BATTERY CASE INTERNAL VENTILATION STRUCTURE FOR

CONTROLLING TlIE TEMPERATURE THEREIN

BACKGROUND OF THE INVENTION

Field of the Invention

The present invention relates to a battery case internal ventilation structure for controlling the temperature therein, and more particularly to a heat dissipating structure for a battery case that is likely to be attenuated in service life when subjected to high temperature.

Description of the Prior Arts

Along with the development of technology in battery industry, different battery modules (such as nicad battery, Ni-MH Battery, Li-ion battery and so on) have been widely used on many electric appliances, such as the notebook, the camera, and the like. These battery modules can be easily used, however they are high in production cost and the service life will be attenuated if subjected to high temperature. So far, the battery producer has not found any effective solution to this problem.

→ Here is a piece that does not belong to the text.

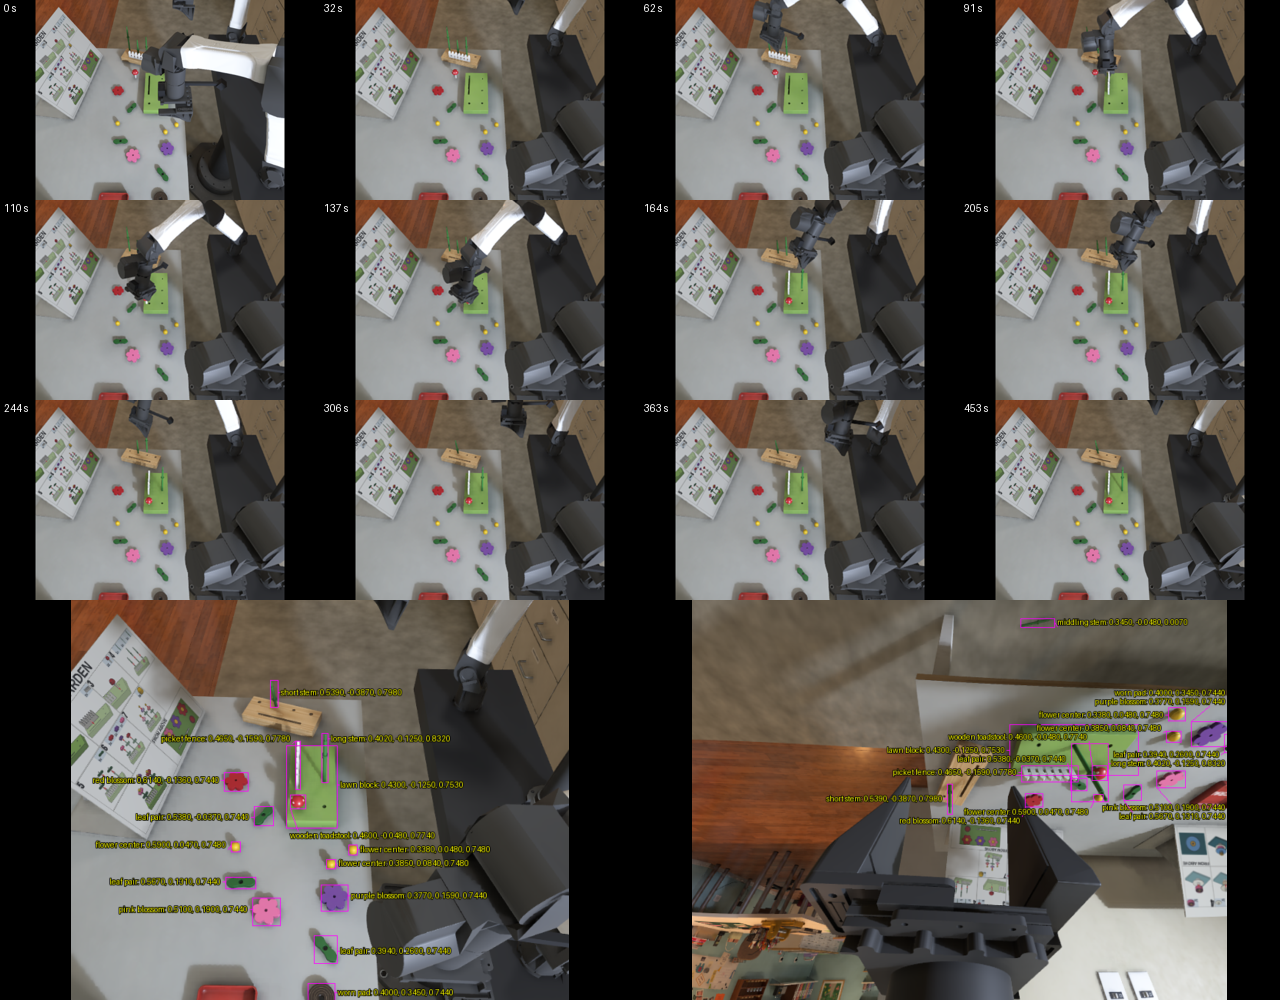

The battery's service life is highly susceptible to temperature changes. For example, the working temperature of the Li-ion battery ranges from 20 C to 60 C, if the Li-ion battery is placed in an environment over 24 hours where the temperature is higher than 60 C (whatever the battery is in use or not), the service life of the battery will be attenuated to below 30% of its initial value, and the Li-ion battery cannot be fully recharged any more. Hence, temperature not only has a great bearing on the battery's service life, but also will affect the electric appliances using the battery.

For example, usually, people like to place the notebook in the car, and in summer, the car gets very hot under the sun and the temperature therein can be increased up to 70-80 C. In this case, the service life of and the effective function of the notebook's battery inside the car will be substantially attenuated, thus resulting in a permanent damage to the battery.

For another example of the battery module used on the electric bicycle, the temperature in summer ranging from 30-40 C is within the acceptable range, however, the battery module is usually placed in the battery case, and the temperature inside the battery case will be over 60 C after being heated by the sun, so that if the battery module keeps staying in such a high temperature for a long period of time will cause sharp attenuation in service life, thus resulting in a permanent damage.

It can be concluded from the above description that temperature not only has a great bearing on the service life and the efficiency of the battery, but also relatively limits the possible scope of application of the battery.

The present invention has arisen to mitigate and/or obviate the aforedescribed disadvantages.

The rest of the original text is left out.